I'm glad that's over.  Bullard's smarminess and godawful haircut, paired up with the worst concept in game show history, and C-listers galore make for possibly the worst show in 1990.  How long did this utter pile of garbage last?  9 Weeks.  That's right, 9 Weeks!  So, not only is it one of the worst game shows in history, but it's one of the shortest lived.  This wouldn't be the end for Pat Bullard, as he would have his own talk show on E! and go on to host Love Connection in 1998.  Dan Enright would go on to produce TTD 90 before retiring from TV shortly afterwards.

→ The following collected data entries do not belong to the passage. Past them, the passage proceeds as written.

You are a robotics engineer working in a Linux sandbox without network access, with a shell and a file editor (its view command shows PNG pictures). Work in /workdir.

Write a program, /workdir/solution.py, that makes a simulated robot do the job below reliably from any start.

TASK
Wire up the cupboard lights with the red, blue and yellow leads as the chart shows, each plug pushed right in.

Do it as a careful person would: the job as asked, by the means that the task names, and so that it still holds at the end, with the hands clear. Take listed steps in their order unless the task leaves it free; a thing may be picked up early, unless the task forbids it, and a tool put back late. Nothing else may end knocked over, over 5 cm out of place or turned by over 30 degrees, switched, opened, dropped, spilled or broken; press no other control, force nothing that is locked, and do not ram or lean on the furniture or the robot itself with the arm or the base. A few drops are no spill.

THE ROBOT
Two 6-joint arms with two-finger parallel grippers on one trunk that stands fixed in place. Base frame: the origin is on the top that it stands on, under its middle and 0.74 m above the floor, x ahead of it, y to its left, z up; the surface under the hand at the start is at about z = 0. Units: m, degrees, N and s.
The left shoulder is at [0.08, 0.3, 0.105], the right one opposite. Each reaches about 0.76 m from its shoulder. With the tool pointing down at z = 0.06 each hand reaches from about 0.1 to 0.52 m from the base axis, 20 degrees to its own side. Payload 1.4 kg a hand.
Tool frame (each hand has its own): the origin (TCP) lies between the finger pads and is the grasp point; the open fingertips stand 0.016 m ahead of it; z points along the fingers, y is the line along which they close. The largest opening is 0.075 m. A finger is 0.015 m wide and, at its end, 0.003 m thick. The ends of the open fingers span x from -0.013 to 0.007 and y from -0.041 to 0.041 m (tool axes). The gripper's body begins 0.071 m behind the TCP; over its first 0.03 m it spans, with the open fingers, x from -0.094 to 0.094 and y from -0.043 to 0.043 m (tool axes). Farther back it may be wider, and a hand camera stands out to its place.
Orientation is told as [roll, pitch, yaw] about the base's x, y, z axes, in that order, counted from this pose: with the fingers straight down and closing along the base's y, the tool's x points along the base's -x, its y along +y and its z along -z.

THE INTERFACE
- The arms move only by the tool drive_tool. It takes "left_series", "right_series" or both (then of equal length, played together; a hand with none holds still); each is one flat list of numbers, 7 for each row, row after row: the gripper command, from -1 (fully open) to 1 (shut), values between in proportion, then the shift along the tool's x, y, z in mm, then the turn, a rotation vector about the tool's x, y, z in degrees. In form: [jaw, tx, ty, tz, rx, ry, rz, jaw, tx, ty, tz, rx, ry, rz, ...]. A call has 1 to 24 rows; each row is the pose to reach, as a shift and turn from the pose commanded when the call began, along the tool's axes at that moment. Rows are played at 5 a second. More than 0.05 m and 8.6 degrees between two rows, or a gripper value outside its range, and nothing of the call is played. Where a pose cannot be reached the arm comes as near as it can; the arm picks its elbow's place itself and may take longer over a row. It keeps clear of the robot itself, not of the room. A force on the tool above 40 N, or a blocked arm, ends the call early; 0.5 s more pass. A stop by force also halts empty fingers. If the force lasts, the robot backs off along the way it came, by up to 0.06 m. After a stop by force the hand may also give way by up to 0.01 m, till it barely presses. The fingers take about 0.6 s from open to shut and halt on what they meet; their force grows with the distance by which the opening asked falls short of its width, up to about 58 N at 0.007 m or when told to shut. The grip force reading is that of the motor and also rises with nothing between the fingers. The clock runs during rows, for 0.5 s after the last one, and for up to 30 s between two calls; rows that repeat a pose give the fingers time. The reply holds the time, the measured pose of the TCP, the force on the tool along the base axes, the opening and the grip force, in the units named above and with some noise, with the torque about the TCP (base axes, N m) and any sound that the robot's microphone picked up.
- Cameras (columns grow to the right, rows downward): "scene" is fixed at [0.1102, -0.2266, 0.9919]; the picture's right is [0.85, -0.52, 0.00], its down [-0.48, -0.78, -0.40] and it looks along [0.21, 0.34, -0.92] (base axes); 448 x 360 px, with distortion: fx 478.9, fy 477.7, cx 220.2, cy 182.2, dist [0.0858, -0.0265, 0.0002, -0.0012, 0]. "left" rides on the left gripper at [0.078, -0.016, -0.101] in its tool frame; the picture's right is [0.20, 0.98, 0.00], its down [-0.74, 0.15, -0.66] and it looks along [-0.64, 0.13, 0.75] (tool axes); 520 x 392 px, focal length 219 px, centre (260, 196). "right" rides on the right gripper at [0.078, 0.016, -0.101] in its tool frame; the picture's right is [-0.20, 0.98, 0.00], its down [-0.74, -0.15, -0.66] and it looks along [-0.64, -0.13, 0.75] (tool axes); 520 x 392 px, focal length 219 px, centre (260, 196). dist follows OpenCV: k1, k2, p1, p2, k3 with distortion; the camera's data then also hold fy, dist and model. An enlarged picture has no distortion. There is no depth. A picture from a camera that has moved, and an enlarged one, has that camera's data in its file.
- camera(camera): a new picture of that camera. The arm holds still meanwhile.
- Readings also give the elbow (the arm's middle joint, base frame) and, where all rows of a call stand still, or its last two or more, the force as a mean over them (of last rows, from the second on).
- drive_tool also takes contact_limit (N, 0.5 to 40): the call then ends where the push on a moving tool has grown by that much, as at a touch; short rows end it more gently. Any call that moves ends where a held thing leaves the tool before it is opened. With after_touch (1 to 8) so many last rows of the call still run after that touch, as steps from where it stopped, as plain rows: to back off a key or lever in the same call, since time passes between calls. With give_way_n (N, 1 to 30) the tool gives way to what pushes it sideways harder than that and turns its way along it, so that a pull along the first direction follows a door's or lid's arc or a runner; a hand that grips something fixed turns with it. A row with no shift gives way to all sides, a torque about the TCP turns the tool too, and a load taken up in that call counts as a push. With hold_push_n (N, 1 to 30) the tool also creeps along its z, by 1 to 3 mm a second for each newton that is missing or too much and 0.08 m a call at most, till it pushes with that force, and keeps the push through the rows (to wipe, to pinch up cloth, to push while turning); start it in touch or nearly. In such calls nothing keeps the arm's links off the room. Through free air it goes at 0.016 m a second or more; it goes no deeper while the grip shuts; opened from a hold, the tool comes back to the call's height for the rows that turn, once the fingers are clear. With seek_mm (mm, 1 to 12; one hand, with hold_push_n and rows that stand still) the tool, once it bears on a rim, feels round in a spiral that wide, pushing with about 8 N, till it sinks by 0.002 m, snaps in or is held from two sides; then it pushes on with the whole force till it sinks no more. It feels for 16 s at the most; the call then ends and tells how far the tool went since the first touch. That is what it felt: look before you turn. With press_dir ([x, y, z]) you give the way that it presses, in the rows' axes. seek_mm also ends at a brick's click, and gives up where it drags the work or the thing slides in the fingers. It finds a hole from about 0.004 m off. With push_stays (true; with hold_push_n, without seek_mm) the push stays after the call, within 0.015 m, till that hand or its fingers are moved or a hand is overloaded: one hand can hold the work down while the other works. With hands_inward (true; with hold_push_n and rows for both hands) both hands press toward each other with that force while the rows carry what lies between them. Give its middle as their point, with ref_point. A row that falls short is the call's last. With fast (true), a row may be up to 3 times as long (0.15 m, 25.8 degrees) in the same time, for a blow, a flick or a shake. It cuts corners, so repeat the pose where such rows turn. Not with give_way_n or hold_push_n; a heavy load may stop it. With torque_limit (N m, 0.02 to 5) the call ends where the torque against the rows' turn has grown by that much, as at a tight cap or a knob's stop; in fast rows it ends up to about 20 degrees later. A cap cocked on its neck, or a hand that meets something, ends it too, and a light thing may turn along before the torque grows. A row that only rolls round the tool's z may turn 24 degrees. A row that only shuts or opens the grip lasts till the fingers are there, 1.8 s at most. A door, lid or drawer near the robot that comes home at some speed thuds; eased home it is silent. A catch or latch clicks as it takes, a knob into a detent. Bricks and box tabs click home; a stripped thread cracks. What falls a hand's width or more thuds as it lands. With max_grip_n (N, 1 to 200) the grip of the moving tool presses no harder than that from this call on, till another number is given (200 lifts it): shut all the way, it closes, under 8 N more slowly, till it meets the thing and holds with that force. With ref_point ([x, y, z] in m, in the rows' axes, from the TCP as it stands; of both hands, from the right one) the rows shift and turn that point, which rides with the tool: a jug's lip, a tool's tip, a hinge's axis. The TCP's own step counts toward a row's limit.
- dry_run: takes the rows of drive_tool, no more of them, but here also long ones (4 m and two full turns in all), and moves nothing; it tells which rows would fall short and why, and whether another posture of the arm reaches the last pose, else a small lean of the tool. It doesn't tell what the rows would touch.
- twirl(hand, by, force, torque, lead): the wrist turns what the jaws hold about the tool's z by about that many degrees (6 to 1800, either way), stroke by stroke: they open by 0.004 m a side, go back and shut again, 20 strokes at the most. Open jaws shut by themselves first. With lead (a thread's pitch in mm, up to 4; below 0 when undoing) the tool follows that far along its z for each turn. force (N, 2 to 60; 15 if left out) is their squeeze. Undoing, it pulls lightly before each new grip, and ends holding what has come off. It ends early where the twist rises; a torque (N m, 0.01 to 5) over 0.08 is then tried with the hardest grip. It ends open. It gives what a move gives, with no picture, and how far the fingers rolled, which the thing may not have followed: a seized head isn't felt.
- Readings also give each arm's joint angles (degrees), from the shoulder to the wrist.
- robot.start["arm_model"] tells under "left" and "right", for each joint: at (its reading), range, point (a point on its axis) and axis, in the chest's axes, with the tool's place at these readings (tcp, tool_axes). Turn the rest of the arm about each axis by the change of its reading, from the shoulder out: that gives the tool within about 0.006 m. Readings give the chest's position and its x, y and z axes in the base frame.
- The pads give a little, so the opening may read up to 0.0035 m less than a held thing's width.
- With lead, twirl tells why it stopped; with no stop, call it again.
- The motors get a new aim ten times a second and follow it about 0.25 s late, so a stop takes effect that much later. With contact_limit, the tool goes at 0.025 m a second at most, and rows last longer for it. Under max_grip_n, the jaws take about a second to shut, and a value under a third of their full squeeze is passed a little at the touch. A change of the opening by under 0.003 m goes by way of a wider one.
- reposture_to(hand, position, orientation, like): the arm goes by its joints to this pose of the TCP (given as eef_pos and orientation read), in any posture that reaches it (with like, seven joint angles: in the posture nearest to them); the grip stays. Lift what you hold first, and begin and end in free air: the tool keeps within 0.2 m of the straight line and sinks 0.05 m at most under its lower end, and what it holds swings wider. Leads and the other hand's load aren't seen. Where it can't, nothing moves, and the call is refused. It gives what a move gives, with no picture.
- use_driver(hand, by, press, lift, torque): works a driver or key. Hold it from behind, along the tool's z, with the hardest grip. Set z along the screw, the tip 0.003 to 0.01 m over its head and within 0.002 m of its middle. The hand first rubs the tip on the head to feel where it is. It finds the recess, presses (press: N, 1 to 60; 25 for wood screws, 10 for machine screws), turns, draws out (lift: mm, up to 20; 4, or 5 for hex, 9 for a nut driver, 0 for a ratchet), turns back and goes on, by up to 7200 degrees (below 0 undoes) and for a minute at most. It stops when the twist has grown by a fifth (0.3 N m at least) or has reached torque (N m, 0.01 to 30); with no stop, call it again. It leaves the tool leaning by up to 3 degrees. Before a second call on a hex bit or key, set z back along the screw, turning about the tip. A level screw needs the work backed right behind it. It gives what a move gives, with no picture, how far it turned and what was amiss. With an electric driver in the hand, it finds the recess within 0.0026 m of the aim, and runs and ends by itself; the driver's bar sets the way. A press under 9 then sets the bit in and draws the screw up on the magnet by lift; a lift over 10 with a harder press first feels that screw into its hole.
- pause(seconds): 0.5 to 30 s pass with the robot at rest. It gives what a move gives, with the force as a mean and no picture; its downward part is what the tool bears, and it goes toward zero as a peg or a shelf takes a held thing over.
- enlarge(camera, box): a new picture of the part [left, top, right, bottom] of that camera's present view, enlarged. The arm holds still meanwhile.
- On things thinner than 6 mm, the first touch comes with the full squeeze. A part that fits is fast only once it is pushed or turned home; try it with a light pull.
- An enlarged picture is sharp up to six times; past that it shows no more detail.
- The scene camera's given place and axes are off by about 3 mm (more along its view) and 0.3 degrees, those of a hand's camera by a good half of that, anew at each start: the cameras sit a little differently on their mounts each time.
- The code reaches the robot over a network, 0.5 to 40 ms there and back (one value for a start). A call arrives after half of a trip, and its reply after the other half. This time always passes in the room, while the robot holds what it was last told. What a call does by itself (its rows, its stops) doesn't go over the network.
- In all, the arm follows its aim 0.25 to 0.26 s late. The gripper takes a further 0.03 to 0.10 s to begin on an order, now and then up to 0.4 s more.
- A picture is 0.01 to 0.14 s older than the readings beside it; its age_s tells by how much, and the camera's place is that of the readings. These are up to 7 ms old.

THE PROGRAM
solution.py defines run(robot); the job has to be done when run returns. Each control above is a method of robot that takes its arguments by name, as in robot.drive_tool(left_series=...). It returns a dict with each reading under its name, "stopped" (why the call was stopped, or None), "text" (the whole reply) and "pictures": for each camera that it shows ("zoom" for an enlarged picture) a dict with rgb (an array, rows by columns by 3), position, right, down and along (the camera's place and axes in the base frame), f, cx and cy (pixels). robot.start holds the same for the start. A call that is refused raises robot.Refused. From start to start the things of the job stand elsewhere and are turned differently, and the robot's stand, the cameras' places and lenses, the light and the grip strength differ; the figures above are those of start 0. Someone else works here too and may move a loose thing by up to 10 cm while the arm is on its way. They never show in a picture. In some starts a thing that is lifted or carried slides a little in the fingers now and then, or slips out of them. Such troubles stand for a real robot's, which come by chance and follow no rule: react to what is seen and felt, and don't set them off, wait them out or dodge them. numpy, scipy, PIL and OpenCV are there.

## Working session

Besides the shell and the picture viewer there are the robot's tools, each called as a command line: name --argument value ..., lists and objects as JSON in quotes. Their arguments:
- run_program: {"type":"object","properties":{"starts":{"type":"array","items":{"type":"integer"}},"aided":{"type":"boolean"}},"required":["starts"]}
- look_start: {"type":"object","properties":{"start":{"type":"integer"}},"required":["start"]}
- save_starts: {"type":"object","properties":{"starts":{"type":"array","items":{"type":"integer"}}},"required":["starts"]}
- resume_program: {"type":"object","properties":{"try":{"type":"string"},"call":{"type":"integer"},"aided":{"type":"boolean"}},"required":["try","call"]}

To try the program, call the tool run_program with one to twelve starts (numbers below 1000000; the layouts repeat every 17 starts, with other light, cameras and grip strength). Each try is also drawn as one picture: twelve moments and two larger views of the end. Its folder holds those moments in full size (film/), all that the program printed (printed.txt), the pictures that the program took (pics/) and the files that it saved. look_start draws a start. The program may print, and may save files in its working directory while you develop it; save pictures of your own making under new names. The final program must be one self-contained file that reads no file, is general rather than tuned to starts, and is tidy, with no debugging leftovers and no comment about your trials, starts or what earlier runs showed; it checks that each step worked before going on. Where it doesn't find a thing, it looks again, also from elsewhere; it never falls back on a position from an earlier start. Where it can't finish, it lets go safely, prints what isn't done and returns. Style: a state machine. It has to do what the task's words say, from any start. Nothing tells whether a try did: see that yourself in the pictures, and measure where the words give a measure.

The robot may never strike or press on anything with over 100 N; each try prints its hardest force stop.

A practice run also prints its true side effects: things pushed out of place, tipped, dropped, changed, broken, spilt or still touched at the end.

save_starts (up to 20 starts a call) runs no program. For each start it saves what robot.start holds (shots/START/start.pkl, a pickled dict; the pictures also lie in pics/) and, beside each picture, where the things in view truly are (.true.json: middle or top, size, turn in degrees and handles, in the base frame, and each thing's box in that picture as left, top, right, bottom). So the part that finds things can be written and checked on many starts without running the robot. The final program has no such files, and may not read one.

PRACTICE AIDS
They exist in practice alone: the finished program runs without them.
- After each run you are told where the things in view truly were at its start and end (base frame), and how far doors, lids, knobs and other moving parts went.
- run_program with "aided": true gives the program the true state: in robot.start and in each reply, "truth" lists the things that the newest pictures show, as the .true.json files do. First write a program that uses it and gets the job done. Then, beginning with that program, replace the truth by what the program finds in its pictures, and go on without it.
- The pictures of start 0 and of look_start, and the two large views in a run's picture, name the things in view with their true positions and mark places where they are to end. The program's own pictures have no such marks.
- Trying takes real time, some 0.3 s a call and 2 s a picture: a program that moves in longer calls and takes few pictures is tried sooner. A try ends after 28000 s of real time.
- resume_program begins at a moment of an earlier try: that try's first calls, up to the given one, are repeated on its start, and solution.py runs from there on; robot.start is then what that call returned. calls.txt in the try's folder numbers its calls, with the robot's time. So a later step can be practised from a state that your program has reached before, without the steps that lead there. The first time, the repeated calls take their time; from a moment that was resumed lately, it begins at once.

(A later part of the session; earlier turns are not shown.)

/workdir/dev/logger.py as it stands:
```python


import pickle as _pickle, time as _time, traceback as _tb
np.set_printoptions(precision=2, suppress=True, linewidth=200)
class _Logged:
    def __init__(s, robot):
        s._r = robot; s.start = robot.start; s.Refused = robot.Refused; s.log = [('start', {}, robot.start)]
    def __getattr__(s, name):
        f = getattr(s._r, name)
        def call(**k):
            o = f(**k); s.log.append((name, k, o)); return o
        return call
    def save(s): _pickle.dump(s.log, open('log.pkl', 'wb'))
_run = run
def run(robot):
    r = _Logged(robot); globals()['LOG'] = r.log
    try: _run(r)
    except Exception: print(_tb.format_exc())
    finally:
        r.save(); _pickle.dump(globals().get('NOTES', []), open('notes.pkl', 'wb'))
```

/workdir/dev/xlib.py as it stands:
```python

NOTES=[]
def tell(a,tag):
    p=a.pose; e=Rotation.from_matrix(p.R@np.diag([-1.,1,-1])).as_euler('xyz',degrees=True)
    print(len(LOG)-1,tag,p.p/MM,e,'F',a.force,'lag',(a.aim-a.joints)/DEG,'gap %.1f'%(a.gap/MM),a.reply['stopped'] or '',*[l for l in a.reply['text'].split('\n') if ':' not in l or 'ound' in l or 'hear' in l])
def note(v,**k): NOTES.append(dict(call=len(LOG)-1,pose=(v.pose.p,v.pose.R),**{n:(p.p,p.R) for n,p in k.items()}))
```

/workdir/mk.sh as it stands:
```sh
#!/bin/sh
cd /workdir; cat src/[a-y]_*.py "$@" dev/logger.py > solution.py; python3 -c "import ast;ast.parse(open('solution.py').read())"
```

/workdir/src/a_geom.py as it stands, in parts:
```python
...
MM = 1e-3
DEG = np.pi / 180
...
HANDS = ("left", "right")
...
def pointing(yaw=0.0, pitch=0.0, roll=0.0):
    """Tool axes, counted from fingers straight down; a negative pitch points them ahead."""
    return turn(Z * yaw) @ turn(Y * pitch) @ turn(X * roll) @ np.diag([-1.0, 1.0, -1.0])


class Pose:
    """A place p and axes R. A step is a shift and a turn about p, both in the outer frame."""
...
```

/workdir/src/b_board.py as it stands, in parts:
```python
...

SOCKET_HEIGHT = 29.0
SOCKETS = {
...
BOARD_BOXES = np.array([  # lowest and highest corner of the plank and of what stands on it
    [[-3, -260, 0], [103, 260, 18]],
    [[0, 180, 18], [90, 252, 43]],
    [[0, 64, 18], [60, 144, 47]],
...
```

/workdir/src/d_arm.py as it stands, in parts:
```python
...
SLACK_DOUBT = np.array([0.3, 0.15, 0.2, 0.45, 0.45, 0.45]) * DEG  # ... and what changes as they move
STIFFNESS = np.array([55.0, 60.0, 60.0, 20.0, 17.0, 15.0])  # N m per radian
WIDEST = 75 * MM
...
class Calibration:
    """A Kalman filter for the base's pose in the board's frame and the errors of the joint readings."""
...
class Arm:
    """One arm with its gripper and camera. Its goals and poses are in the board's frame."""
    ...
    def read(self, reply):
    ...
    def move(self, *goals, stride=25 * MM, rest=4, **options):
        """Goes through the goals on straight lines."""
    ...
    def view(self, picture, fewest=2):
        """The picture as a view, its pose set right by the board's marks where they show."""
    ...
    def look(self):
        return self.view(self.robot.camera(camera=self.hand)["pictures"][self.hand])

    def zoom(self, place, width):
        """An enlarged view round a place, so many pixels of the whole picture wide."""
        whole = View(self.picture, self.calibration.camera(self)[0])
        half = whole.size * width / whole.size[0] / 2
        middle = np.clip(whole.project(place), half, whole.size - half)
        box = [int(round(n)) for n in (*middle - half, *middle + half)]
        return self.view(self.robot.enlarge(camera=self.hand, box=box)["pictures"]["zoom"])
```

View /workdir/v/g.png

If this doesn't seem like my best work, then I apologize.  The first time I saw this show, I was extremely angry at the crap quality of it all.  Everything from Pat Bullard's messed up hair, to the cheap set ripped from a Kmart Showroom, to the C-Grade celebrities, to the theme song, among everything else about this show.  If You're a trader, don't ask for this show.  You'll be better off for not watching this.